This reading of Lionel is also a logical extension of the Second Circuit's prior decision in Publicker Indus. Inc. v. United States ( In re Cuyahoga Equip. Corp. ), 980 F.2d 110, 115 (2d Cir.1992). In Cuyahoga, the Second Circuit addressed the question whether a district court had supplemental jurisdiction to approve a settlement that affected claims clearly within a bankruptcy court's " related to" jurisdiction. Id. at 114-15. The Second Circuit held that a district court had such power, reasoning that " [g]iven an independent jurisdictional source like that provided by § 1334(b), [which grants federal courts " related to" bankruptcy jurisdiction], federal courts possess supplemental jurisdiction over related claims." Id. at 115 (citing 28 U.S.C. § 1367(a)). Though that case is not on all fours with this one, because in Cuyahoga the district court had withdrawn the reference to the bankruptcy court, id. at 113, it would make little sense for district courts to have the power to exercise supplemental jurisdiction in bankruptcy matters but for the bankruptcy courts themselves not also to have such power. Thus, it seems clear that Lionel is consistent with Cuyahoga. See Brubaker, supra, 41 Wm. & Mary L. Rev. at 926 n. 637 (citing Cuyahoga for the proposition that " the bankruptcy jurisdiction statute and the supplemental jurisdiction statute, in combination, would appear to give the federal district courts supplemental bankruptcy jurisdiction" ). A contrary reading, by contrast, creates an unwarranted distinction between the bankruptcy court's supplemental jurisdiction and the district court's supplemental jurisdiction. See id. at 927 (" Given the fact that bankruptcy litigation, as a practical matter, occurs in the bankruptcy courts and not in the district courts, supplemental bankruptcy jurisdiction will be an effective jurisdictional medium only to the extent that it can be employed in the bankruptcy courts." ).

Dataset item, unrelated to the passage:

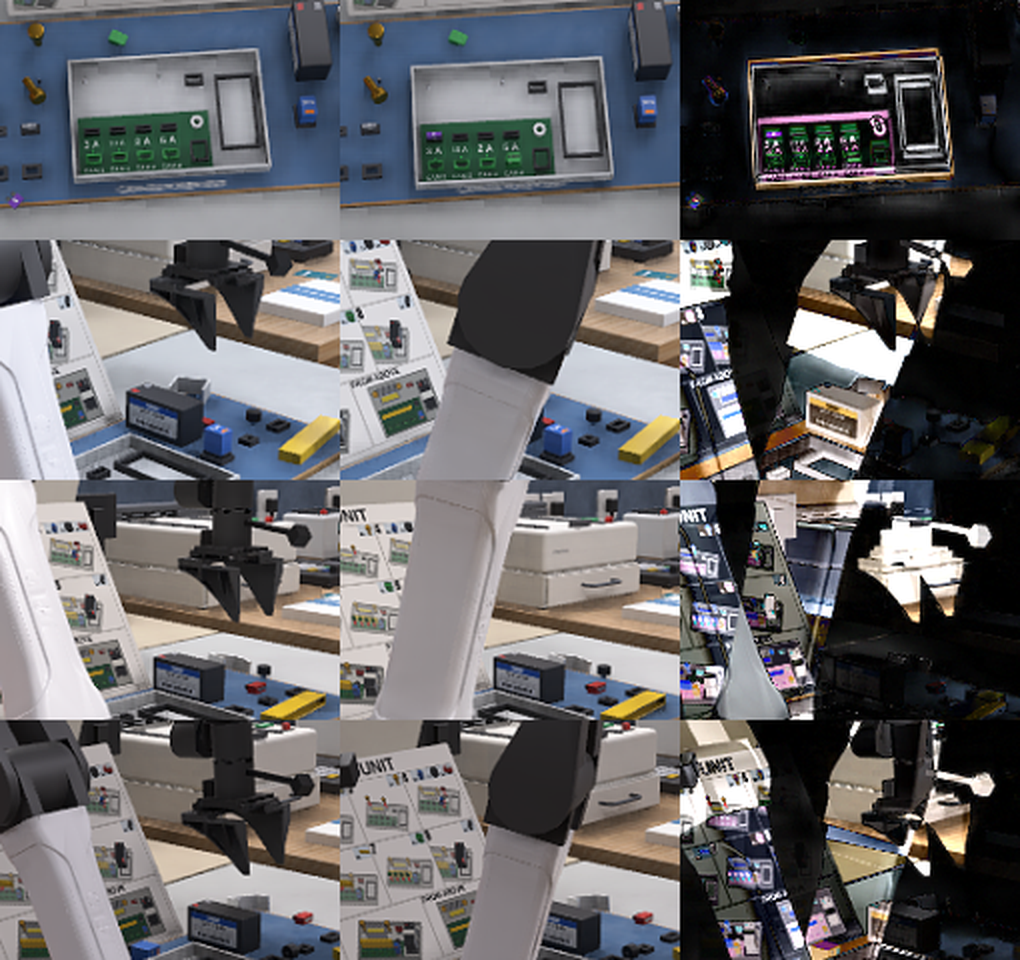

Second, even if the statement in Lionel was dictum in some sense, " as a general principle, a federal district court is required to give great weight to the pronouncements of its Court of Appeals, even though those pronouncements appear by way of dictum." Patsy's Italian Rest., Inc. v. Banas, 508 F.Supp.2d 194, 209 (E.D.N.Y.2007); see also United States v. Oshatz, 912 F.2d 534, 540 (2d Cir.1990) (While " not every observation contained in an opinion of [the Second Circuit] deserves to be regarded as the law of this Circuit, ... in some contexts expressions of views by an appellate court must be regarded as the law of the circuit, even though not an announcement of a holding or even of a necessary step in the reasoning leading to a holding." ). Here, at very least, the key sentence in Lionel, which cited directly to § 1367, was a considered pronouncement that should be abandoned only when faced with a compelling argument to the contrary. None presents itself in this case.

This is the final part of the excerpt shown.